Meritocracy, in contemporary parlance, refers to the idea that whatever our social position at birth, society ought to facilitate the means for ‘talent’ to ‘rise to the top’. This article argues that the ideology of ‘meritocracy’ has become a key means through which plutocracy is endorsed by stealth within contemporary neoliberal culture.

In layman's terms, those who went to the right schools and have succeeded in rising to the top of the intellectual and social ladder are the ones who deserve all the financial rewards in life. It is a bootstraps philosophy on the surface, but it ignores all the structural reasons why not every one has an equal opportunity to go to the right schools and make the right contacts to hit the economic and power jackpot.

Back in the first essay in this series, I wrote of my experience in local government in which we were given training in a "new paradigm" of working based upon competition. The net effect of that new paradigm, which included the way we were evaluated and how pay raises were given, effectively destroyed the cooperative atmosphere of the workplace and led to a significant decrease in morale. When looking at the definition of empathy above, what the new paradigm did was, in effect, removed much of the empathy out of the workplace. For older workers, it was difficult to let go of the empathy aspect, but for younger workers, they embraced it whole heartedly.

Empathy has no place in the neo-liberal ideology. In fact, much of the neo-liberal ideology is parallel to that of objectivism, an ideology developed by Ayn Rand.
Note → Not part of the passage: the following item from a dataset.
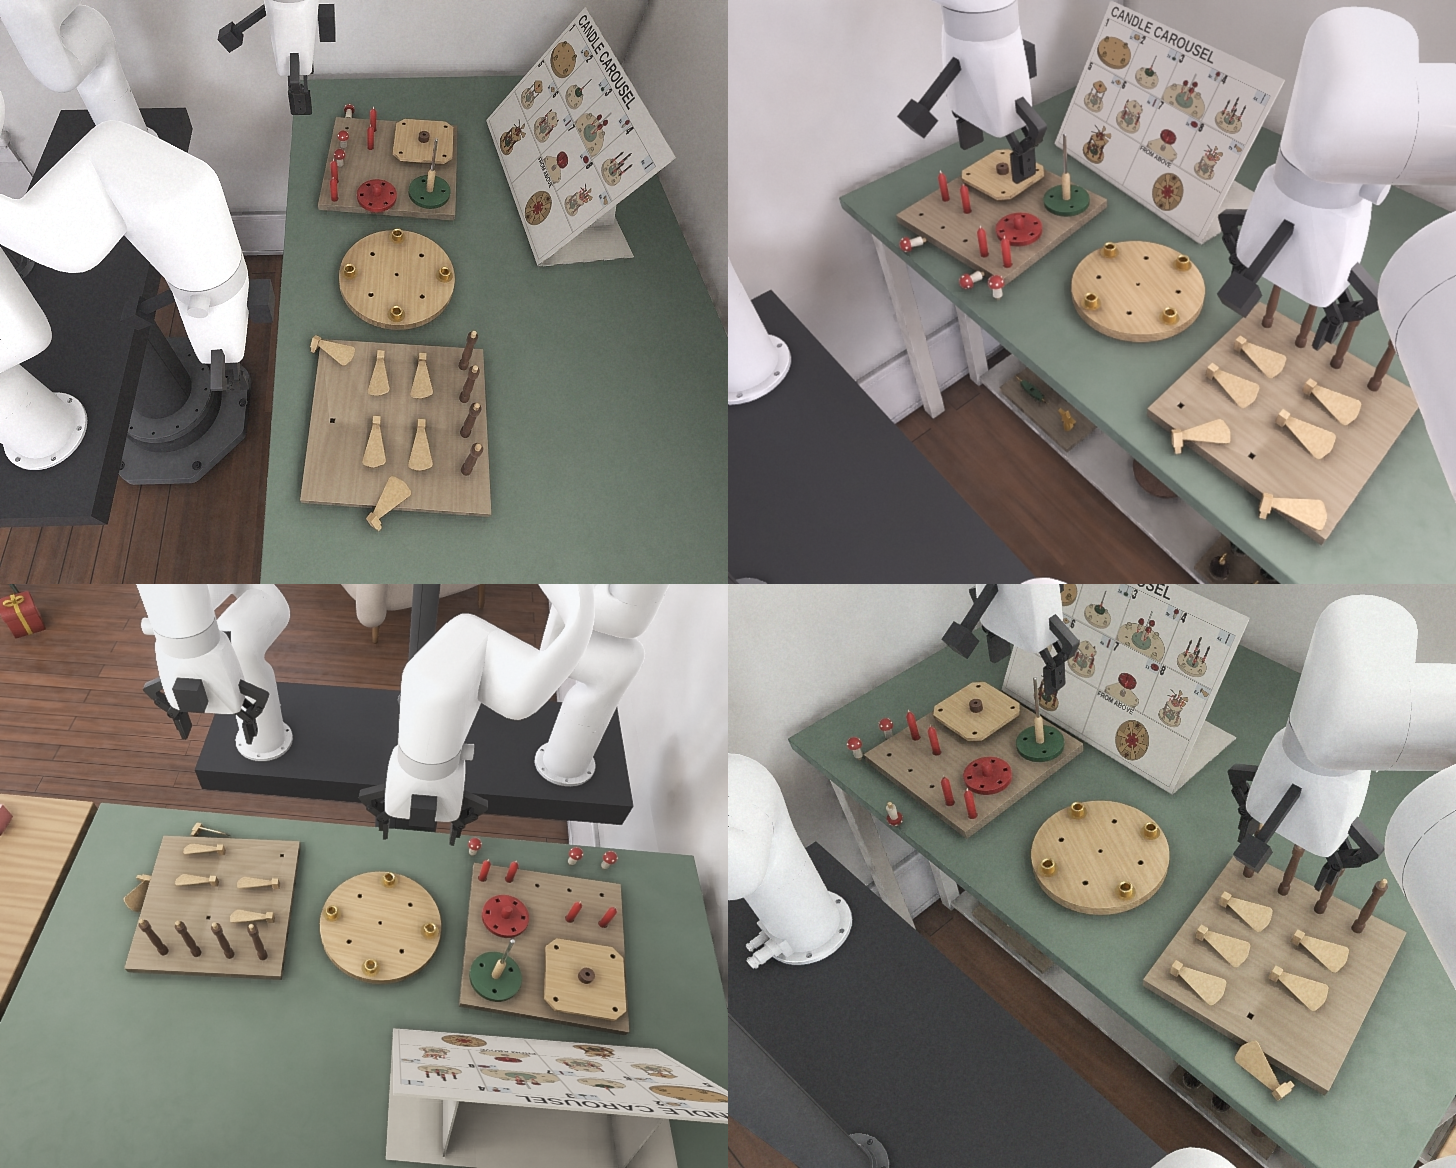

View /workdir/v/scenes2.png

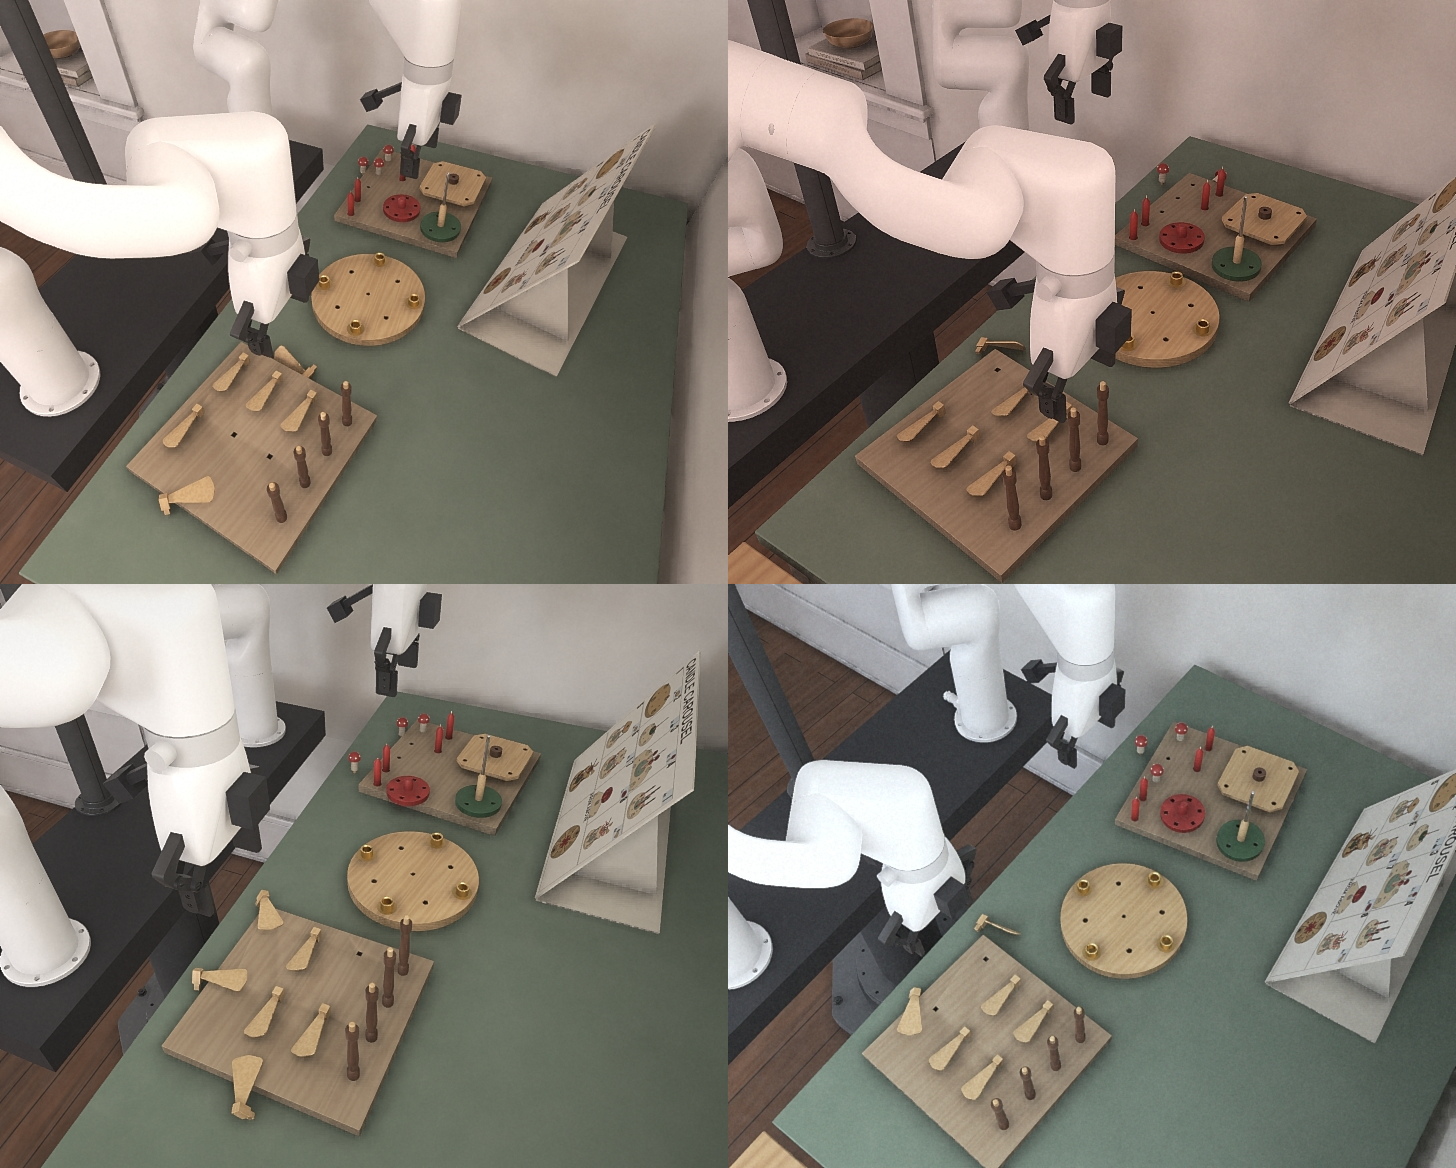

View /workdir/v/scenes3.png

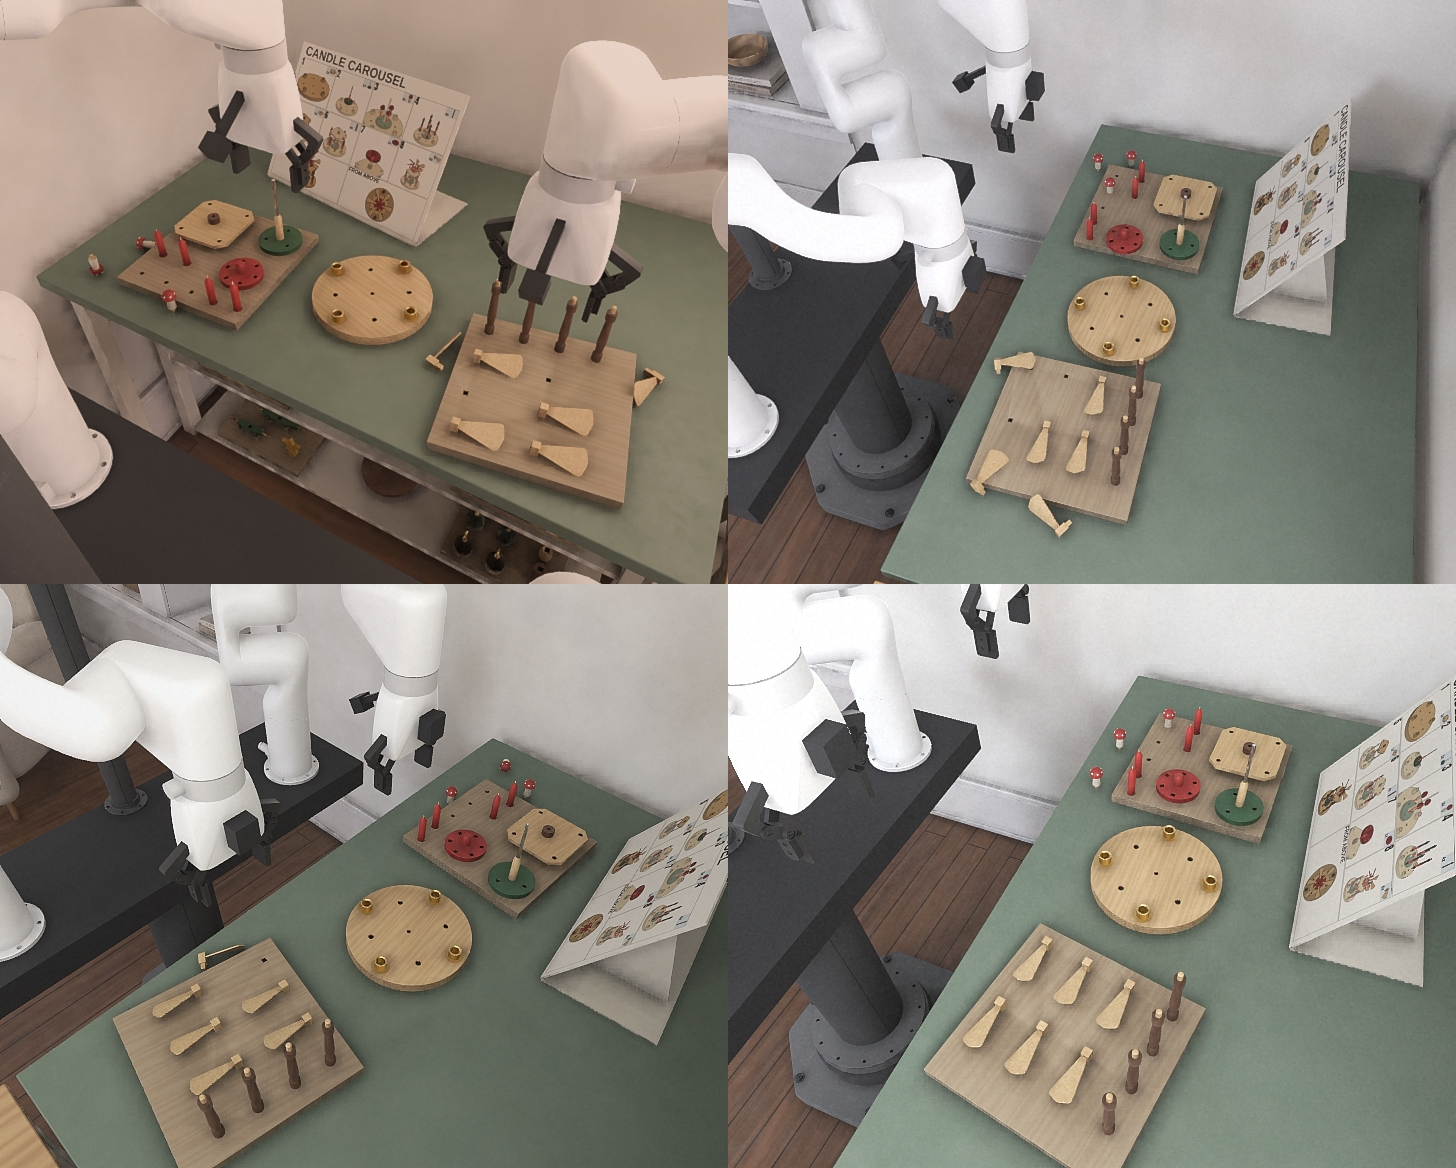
Of course, there are people in human society who do not believe that taxes are "the price of civilisation", and do not believe that government should provide collective services. From a psychological point of view, these people appear to have a severe lack of empathy.

These people are generally today called "economic liberals", "neoliberals", or "conservatives". Modern-day Neoliberalism has its roots in the thinking of Ayn Rand, who developed a philosophy called "Objectivism". The key value in this philosophy can be summarised as "the virtue of selfishness" (also the name of one of Rand's most famous books). Conventional morality (in effect, what we understand as "empathy"), is turned on its head...

In a June 2015 interview published in Salon, professor Wendy Brown of the University of California at Berkley had the following to say about the relationship between neo-liberalism and a democratic society.

Even more than the extreme inequalities and empowerment of capital that neoliberalism brings about, it’s the casting of every sphere of existence and every phenomenon as a market — and human beings as nothing other than market actors — that undoes democracy.

When human beings are wholly reduced to market actors, the very idea of a self-ruling people vanishes. On the one hand, the demos is literally dis-integrated into bits of human capital, each preoccupied with enhancing its individual value and competitive positioning.

Brown further explains the impacts of neo-liberalism upon society in which every person is monetized. As a result, we have gutted the arts from our education system and created a public school system that is based upon testing, competition and rankings of schools against one another. And the stakes are very high. Each student is seen as an interchangeable faceless part in the system which is designed to produce more and more wealth while ignoring the real needs of each of these human beings who are treated simply as cogs, and seen without humanity or empathy.

One sees it very clearly, for example, in education today, where instead of thinking about educating citizens for the value of democracy or civilization or simply being educated people, everyone thinks now of education — and especially higher education — as simply an investment in one’s own individual future as a bit of capital that wants to enhance its value, become worth more, and become capable of earning a higher income.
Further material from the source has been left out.